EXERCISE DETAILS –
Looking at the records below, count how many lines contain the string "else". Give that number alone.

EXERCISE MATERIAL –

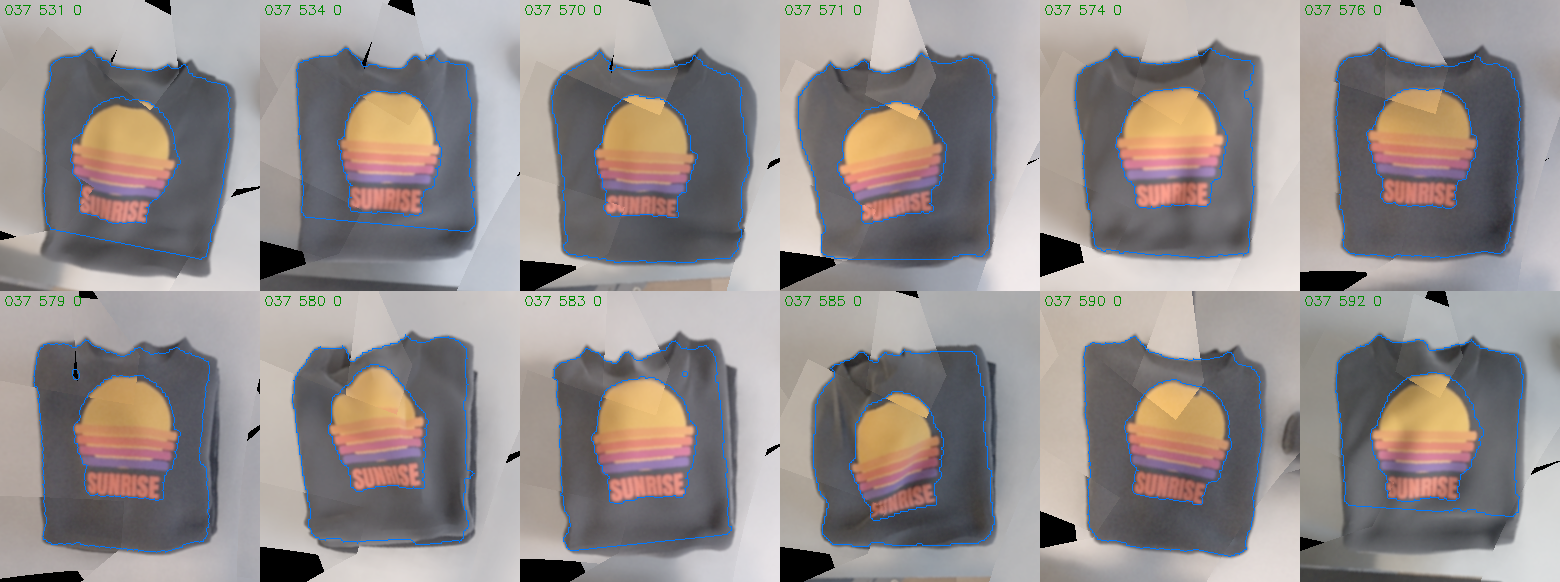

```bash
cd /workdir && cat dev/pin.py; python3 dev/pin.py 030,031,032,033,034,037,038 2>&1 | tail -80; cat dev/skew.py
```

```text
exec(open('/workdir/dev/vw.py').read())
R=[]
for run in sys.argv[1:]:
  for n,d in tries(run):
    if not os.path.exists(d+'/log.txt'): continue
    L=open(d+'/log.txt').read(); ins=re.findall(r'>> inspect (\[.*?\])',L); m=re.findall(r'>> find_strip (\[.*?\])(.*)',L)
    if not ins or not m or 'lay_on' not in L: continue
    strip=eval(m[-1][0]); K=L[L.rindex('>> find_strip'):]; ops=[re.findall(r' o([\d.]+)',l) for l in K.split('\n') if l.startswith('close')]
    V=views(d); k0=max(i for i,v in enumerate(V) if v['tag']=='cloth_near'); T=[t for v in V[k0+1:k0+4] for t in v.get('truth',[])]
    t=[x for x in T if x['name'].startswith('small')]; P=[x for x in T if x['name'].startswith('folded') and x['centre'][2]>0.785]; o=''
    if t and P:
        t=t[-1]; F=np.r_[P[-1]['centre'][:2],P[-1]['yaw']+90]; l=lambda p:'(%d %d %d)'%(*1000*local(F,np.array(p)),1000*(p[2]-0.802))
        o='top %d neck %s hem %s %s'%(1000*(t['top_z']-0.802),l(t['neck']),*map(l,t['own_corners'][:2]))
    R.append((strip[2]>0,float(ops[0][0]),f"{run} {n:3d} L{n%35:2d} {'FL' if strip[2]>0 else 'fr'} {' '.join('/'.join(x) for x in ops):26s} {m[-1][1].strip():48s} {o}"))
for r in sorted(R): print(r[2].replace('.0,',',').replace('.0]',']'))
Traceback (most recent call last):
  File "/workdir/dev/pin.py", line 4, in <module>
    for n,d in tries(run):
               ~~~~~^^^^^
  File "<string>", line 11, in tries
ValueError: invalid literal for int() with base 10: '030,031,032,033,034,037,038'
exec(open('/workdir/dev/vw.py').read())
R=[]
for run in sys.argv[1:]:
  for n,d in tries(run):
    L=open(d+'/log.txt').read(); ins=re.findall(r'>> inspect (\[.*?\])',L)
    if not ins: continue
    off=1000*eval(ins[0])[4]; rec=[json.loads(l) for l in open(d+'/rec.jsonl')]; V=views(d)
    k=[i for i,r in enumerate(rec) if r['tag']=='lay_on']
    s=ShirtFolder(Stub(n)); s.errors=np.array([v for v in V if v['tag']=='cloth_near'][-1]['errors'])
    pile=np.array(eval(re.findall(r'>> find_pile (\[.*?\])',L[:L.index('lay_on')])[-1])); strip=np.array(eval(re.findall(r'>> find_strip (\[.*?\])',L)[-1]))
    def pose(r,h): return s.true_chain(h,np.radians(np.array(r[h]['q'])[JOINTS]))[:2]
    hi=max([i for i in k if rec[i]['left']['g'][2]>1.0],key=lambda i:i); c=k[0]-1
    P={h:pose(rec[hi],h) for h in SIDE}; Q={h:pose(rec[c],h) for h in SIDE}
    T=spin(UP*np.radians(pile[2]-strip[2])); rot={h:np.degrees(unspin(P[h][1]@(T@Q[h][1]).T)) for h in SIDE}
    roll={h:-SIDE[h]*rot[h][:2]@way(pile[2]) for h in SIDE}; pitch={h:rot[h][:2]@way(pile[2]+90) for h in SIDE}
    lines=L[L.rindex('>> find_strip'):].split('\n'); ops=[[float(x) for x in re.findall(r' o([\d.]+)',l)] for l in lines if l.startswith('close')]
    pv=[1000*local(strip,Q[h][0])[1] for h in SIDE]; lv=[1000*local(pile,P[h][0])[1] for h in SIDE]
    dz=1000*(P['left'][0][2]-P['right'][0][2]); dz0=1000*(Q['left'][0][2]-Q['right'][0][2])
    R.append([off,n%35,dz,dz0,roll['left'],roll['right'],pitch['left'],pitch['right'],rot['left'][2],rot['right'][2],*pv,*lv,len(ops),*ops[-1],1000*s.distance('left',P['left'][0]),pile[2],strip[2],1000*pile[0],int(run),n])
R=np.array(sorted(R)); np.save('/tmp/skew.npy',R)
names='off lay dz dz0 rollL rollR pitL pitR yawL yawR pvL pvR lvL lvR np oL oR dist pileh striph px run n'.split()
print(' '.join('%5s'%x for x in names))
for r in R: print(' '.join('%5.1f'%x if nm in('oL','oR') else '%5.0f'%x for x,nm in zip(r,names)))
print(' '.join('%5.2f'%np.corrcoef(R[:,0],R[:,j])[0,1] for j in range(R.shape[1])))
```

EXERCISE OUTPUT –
2